Nous déjeunons, je prends un bain, au terme duquel je me vêts d’un pyjama avec lequel je passerai les 52 heures de ma GAV, le chef des baceux ayant refusé que je me vêtisse d’autre chose lors de notre interpellation à domicile.

13h40 : on sonne à la porte. Quatre baceux se présentent : “vous êtes contents de ce que vous avez fait”. Ils fouillent, farfouillent, se saisissent de la caméra qui est en charge, des ordinateurs, celui de mon fils en particulier, la caméra se trouvant dans sa chambre. Mais seule la caméra sera finalement emportée, lors de notre départ, comme pièce à conviction. Un des baceux déclare à mon fils : “c’est étrange, en général les gens comme vous ce sont ceux qu’on protège, pas ceux qu’on embarque” (tout est dit...). Un autre me glisse à l’oreille, parlant à voix basse : “si ça ne tenait qu’à moi, je ne serais pas venu”. On nous signifie, qu’au nom du procureur de la République, nous sommes en GAV à compter de 14h05. On nous menotte dans le dos et nous partons en direction du commissariat du 19ème arrondissement. Mon fils dans un véhicule avec deux des flics. Ma fille et moi dans un autre avec les deux autres : “alors ça vous amuse ce que vous avez fait” nous disent-ils, “vous voulez rigoler” dit le chef, “voir ce que c’est”. Il place alors le gyrophare, tout en roulant, actionne la sirène et se met à circuler comme un dératé, voulant par là nous impressionner et nous faire éprouver quelques sensations fortes.

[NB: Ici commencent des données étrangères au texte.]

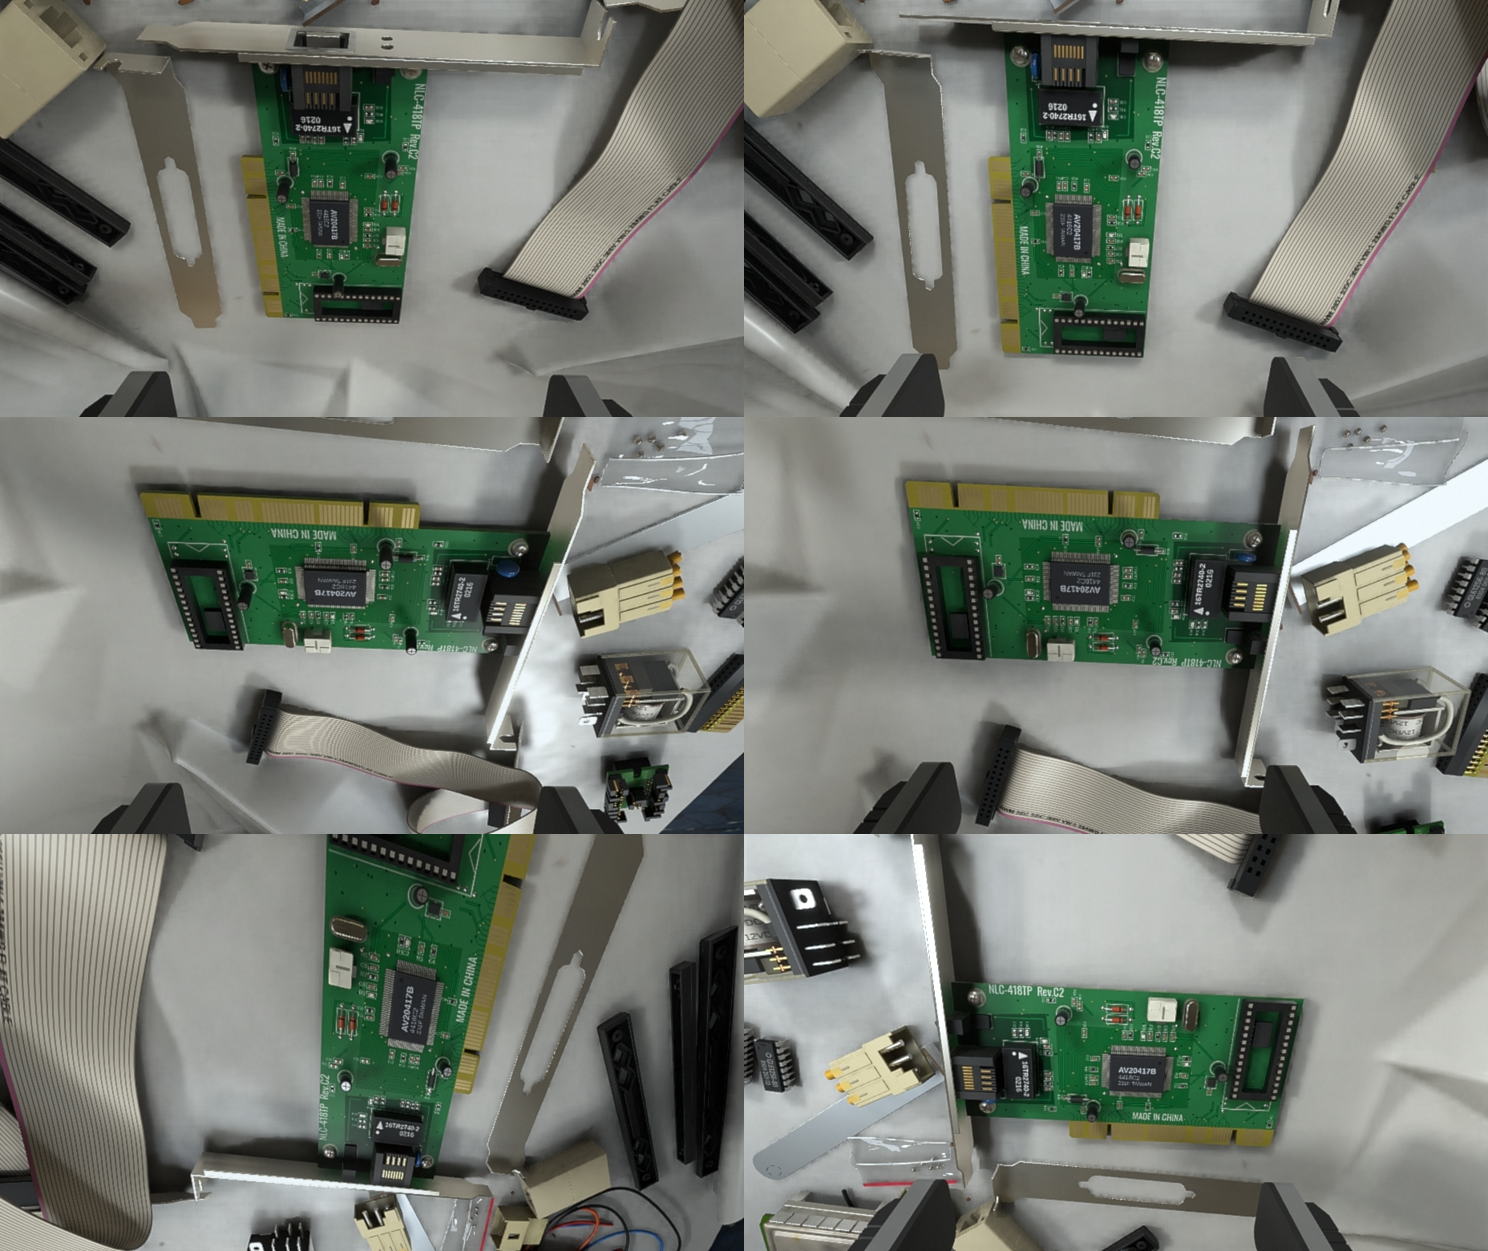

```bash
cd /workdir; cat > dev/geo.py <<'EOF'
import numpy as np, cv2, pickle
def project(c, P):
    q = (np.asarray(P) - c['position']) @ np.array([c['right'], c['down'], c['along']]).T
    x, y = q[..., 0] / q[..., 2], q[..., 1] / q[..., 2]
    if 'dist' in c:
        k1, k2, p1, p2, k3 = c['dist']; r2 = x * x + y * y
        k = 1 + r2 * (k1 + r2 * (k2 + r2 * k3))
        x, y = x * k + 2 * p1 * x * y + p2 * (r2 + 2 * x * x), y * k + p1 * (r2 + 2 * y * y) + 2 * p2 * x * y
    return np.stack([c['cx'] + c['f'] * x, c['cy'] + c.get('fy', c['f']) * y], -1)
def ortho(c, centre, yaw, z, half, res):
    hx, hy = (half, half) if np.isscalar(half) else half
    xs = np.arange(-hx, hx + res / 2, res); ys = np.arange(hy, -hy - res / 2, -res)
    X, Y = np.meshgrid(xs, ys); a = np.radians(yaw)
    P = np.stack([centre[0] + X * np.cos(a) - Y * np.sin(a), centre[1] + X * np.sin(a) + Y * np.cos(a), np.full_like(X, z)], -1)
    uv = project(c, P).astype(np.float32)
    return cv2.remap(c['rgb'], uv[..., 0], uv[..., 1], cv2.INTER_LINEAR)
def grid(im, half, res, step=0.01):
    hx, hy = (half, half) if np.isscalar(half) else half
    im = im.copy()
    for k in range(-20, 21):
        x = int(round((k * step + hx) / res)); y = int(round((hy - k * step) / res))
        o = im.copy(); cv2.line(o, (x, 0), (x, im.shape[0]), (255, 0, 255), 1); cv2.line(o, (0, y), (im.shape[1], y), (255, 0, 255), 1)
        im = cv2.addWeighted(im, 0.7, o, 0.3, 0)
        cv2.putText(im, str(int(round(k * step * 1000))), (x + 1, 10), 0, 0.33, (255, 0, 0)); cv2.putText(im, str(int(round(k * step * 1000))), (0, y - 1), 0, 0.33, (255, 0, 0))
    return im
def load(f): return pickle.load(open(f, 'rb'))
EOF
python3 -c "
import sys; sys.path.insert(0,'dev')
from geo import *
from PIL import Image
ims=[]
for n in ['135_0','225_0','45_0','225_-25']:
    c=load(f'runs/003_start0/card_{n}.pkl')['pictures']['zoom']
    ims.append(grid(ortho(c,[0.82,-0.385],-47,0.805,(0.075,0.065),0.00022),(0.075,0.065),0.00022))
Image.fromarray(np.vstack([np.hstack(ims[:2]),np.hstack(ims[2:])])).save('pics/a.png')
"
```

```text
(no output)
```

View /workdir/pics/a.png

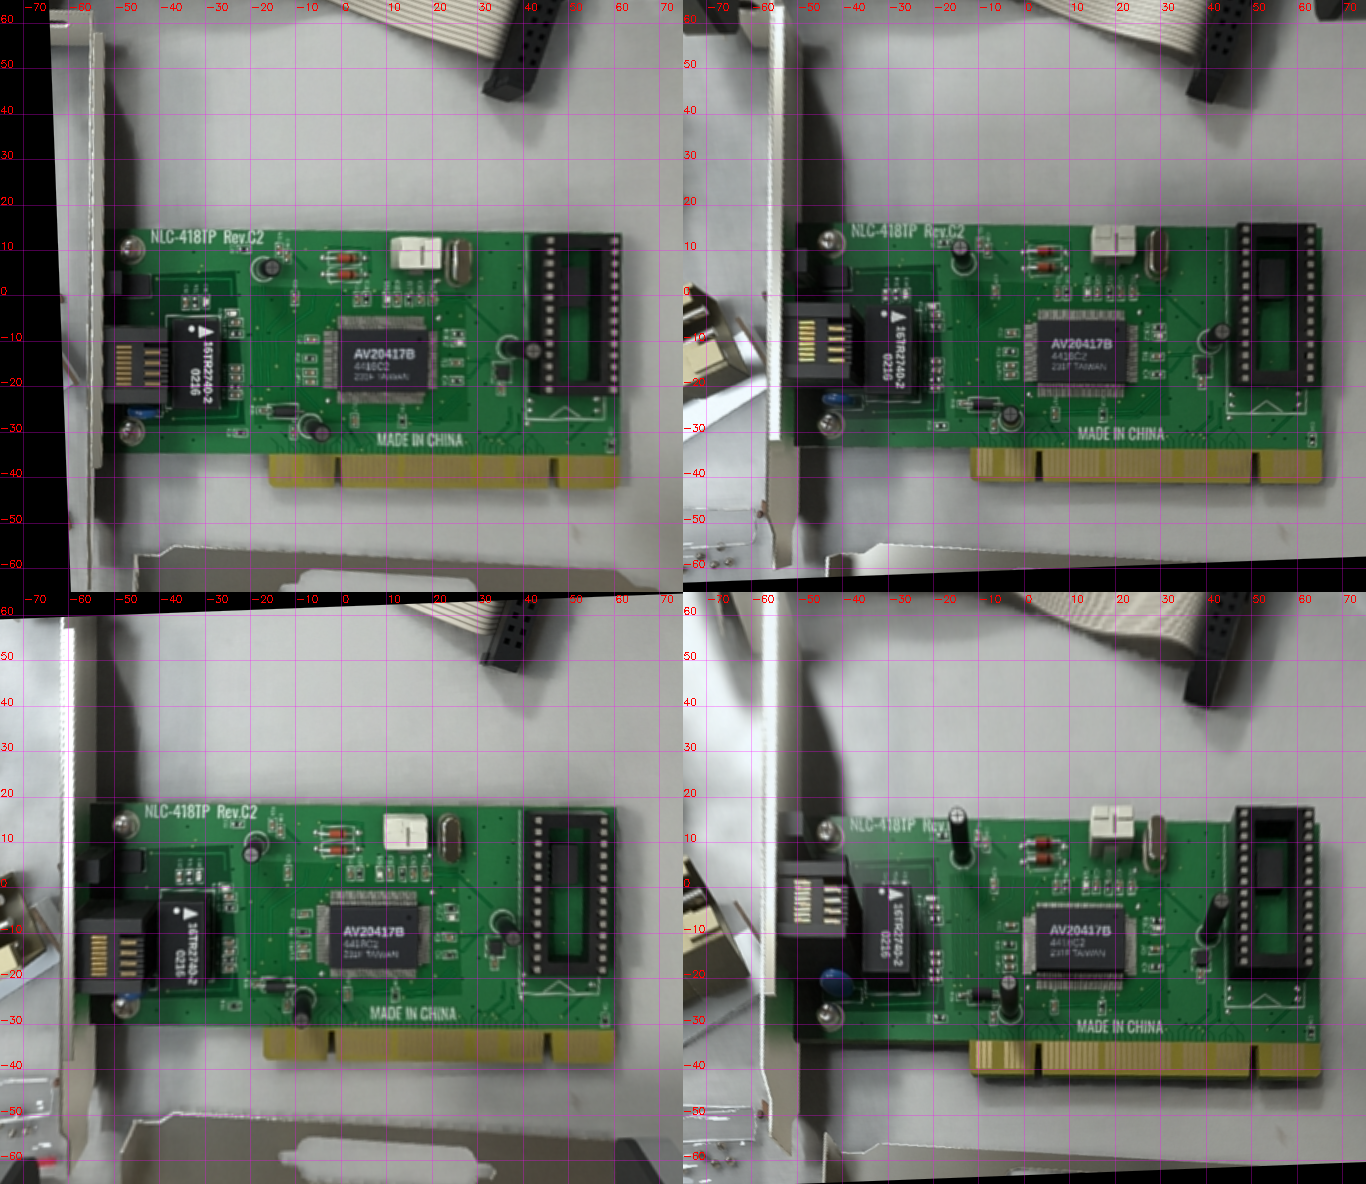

14h15 : arrivée au commissariat du 19ème. On nous dépouille de nos affaires : lacets, ceintures, lunettes, téléphones, clés, etc, bref tout ce que contiennent nos poches... Puis nous montons au 3ème étage pour y être auditionnés. Attente dans le couloir, attente qui sera permanente pour tout, tout du long de nos gardes à vue. De nombreux flics nous font face, nous questionnent, nous sermonnent, moi l’exécrable mère en particulier. On me demande aussi mon métier et j’ai droit, de nouveau, à une couche supplémentaire d’admonestations, moi professeur, moi fonctionnaire, moi chargée de l’éducation des générations futures. On ne manque pas de me dire que je risque d’être radiée de l’éducation nationale, qu’on le souhaite ardemment en tous cas.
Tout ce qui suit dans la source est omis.